With Hispanics representing 15% of the population, H.I.G.’s Kim believes that any investment he makes has to have the potential to reach the entire community. “I’m not interested in investing in a niche within a niche,” he says. “That’s no way to generate a healthy exit.”
Kim says he’s seen a few deals recently that he chose to pass on. One was a cable station with Caribbean content for Latinos. The other was a children’s TV station targeted at Hispanics. “Companies we invest in have to be applicable to every Latino,” he says. “If you’re just a subset of the market there’s no way to become large enough.”

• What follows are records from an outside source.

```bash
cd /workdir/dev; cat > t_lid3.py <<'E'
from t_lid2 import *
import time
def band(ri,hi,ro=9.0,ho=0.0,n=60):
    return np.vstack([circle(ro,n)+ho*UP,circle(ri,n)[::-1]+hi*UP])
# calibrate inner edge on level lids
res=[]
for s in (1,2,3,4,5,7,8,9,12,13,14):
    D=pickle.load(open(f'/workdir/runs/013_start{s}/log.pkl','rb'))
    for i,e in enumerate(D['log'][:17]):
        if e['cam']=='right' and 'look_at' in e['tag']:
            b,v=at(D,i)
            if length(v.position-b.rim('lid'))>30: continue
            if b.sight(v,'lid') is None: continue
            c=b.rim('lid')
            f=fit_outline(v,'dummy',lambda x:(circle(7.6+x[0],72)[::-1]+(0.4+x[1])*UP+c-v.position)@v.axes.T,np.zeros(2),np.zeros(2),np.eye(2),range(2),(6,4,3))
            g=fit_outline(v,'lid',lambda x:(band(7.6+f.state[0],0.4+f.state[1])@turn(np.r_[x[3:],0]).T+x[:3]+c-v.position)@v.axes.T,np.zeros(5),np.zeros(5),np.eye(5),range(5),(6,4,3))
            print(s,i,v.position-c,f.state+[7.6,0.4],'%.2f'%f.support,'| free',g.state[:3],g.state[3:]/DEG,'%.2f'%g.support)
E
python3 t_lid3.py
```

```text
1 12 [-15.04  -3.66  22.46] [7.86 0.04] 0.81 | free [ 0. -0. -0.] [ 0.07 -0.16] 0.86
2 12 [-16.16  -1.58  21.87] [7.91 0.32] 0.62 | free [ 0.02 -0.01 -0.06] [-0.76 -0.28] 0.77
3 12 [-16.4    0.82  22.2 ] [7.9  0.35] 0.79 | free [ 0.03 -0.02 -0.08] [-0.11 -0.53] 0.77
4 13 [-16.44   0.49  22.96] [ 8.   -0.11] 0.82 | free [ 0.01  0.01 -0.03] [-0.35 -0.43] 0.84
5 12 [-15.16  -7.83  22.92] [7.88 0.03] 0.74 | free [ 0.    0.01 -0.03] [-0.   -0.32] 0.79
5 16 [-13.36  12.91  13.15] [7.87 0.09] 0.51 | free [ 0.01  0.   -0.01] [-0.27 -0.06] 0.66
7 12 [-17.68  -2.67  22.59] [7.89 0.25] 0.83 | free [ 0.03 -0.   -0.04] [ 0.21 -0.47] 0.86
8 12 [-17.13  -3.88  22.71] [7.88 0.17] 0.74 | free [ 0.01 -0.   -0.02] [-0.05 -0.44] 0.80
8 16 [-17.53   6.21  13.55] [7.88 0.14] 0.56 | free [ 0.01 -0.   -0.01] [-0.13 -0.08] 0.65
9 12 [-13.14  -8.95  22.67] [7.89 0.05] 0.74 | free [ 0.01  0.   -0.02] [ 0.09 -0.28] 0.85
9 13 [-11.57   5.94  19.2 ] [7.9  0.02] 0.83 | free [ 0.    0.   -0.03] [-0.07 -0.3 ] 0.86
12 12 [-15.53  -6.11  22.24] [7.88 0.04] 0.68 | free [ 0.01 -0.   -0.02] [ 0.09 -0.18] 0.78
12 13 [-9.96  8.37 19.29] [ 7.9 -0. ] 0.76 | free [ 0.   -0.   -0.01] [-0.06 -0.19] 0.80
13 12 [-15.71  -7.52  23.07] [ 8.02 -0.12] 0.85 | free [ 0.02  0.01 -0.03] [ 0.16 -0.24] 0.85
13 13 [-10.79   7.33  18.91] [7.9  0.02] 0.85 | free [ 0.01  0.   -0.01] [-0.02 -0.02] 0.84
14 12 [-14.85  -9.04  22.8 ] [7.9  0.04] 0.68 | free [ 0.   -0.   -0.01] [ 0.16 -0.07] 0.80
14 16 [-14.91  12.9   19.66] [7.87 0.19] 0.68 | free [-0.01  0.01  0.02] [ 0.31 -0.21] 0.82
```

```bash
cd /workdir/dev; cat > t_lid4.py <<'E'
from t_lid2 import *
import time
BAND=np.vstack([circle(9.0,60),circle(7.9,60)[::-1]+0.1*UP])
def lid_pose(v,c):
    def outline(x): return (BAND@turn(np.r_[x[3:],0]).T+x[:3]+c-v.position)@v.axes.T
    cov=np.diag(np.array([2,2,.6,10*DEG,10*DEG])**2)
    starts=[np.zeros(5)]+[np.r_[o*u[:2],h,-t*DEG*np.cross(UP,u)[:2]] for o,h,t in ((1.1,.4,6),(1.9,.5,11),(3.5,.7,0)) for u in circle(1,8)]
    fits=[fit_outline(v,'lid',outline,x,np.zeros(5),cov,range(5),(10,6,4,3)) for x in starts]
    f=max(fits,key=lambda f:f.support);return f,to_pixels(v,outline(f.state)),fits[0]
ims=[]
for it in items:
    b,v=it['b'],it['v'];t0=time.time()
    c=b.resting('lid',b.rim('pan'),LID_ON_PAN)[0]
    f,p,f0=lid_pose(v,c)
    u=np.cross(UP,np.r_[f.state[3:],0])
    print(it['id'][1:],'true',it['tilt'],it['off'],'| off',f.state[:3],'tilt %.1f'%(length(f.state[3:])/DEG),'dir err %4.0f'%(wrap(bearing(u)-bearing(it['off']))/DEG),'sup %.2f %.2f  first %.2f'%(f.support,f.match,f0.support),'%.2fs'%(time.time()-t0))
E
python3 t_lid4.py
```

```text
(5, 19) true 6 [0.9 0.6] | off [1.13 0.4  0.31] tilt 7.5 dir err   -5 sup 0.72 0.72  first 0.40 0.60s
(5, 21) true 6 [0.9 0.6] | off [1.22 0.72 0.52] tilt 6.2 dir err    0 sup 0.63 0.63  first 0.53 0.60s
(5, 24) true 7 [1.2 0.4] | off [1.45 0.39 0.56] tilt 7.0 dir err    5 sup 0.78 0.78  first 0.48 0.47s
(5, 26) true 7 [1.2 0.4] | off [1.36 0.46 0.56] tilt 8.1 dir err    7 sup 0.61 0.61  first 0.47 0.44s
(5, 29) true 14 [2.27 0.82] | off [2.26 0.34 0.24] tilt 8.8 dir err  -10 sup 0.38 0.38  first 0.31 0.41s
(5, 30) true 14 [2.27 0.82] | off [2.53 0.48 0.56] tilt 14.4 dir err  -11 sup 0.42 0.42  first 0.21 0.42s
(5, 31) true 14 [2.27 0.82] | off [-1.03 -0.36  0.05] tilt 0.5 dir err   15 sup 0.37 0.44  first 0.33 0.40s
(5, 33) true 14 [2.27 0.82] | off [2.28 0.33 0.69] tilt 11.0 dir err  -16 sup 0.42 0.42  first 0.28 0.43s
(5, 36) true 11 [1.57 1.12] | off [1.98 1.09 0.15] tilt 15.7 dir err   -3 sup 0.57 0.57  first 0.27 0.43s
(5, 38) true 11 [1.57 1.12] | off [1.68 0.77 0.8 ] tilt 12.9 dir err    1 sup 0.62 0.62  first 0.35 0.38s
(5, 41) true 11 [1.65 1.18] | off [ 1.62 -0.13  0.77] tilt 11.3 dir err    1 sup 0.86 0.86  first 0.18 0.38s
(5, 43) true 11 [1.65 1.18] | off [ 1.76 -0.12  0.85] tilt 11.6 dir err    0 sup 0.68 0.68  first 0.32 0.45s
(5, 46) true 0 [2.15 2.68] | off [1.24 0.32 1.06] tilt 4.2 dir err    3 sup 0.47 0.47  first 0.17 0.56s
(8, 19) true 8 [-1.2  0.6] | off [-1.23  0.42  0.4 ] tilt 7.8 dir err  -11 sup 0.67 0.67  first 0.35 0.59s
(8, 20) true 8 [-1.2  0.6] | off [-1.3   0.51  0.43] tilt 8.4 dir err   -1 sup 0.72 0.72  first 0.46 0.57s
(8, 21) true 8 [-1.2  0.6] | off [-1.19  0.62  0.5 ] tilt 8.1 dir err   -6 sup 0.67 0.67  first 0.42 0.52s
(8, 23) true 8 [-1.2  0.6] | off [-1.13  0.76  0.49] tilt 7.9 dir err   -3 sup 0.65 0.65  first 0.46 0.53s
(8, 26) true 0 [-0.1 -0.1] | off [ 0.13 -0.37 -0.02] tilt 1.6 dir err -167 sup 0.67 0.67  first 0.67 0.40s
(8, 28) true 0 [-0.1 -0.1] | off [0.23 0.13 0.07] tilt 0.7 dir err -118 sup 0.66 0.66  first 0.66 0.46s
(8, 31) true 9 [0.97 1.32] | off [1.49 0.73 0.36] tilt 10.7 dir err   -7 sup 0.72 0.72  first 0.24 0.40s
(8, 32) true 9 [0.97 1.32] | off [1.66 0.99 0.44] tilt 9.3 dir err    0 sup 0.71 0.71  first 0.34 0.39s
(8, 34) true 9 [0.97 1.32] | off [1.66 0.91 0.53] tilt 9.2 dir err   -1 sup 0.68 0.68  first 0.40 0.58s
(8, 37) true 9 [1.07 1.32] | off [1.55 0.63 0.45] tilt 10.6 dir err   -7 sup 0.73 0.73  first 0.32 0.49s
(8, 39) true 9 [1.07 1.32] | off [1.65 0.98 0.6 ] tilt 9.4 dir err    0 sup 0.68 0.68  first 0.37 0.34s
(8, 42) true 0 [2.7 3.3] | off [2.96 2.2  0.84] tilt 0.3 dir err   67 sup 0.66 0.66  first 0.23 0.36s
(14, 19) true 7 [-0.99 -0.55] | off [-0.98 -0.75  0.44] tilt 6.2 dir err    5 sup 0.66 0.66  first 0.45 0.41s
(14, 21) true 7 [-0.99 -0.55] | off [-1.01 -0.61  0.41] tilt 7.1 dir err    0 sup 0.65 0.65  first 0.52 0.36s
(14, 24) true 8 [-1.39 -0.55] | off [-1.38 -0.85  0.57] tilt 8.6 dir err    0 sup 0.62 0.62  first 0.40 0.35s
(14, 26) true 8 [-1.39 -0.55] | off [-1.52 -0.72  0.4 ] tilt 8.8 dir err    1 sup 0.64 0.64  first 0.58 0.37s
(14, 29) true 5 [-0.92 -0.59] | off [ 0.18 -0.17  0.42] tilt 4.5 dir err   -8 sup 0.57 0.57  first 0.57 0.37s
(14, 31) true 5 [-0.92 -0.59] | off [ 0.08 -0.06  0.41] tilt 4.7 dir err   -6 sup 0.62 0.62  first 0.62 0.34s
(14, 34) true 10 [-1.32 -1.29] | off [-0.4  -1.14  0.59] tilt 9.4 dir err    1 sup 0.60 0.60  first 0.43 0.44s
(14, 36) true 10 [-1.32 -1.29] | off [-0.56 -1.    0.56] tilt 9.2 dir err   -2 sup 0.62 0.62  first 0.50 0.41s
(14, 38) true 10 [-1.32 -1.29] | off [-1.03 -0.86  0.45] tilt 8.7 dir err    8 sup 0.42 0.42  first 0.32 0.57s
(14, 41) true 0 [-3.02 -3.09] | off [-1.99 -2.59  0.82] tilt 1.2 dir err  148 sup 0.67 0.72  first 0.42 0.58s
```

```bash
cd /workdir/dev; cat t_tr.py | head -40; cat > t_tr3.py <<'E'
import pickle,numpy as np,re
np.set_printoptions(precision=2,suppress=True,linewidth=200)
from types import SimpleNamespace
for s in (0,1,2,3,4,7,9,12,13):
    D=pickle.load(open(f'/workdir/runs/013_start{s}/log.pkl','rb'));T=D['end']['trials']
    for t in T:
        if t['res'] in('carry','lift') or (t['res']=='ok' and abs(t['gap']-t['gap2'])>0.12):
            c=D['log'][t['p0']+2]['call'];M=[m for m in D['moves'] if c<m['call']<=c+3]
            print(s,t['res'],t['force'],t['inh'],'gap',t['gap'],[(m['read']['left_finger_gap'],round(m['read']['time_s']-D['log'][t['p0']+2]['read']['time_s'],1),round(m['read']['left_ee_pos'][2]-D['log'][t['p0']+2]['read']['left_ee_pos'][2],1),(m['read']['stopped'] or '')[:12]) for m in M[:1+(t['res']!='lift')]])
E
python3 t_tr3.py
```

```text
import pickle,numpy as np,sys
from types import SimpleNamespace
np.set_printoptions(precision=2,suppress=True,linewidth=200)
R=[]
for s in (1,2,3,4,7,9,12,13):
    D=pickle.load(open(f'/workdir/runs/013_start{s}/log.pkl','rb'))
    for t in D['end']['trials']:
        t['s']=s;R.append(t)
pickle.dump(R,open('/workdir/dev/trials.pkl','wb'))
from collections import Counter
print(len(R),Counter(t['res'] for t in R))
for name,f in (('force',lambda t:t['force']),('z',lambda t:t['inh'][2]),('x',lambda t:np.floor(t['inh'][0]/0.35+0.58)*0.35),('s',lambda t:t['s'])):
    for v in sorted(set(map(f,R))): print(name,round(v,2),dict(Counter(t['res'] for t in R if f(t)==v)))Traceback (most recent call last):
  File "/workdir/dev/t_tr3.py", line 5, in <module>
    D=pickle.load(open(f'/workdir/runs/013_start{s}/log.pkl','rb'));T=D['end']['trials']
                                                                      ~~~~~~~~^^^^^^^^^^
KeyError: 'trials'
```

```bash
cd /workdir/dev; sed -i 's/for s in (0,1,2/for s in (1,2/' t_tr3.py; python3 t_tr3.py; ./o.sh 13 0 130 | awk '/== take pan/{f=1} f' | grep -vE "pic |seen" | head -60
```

Darryl Wash at Ascend Venture Group would not entirely agree with that approach. He believes that no company can be all things to the entire Hispanic population. Instead, he likes to focus on what he calls “addressable markets” within the segment. “There are definitely pockets within the Hispanic market that are large in and of themselves,” he says.
One such market is language learning. According to U.S. Census data, there are about 15 million Hispanic adults in the United State who have limited proficiency in English. Ascend hopes to address that need with Retention Education. It helped fund a $7 million Series A for the company in February along with Ironwood Capital Advisors, OCA Venture Partners and MK Capital.
Retention believes that empowering U.S. adult Hispanics with English-language skills will positively impact the economy and the community. The company’s flagship product, Sed de Saber, is currently teaching conversational English to roughly 55,000 Hispanic workers in the food service, hospitality and construction industries. Customers include employers such as Marriott, Jack in the Box and PepsiCo, which offer the self-paced curriculum to their workers.
So what does the typical Silicon Valley VC have to know before diving into the Latino market? “For one thing you don’t need to be Latino yourself, but it does help to have someone on your team or in your network who’s very well versed in this population,” says Kim, who is Asian American.
Gaar, who is white, admits that prior to investing in Progreso Financiero, he had almost no direct exposure to Latino companies or culture. But he knows a great opportunity when he sees one: “I see lots of VCs going to India and China, but there’s a huge market right here at home that’s going untapped.”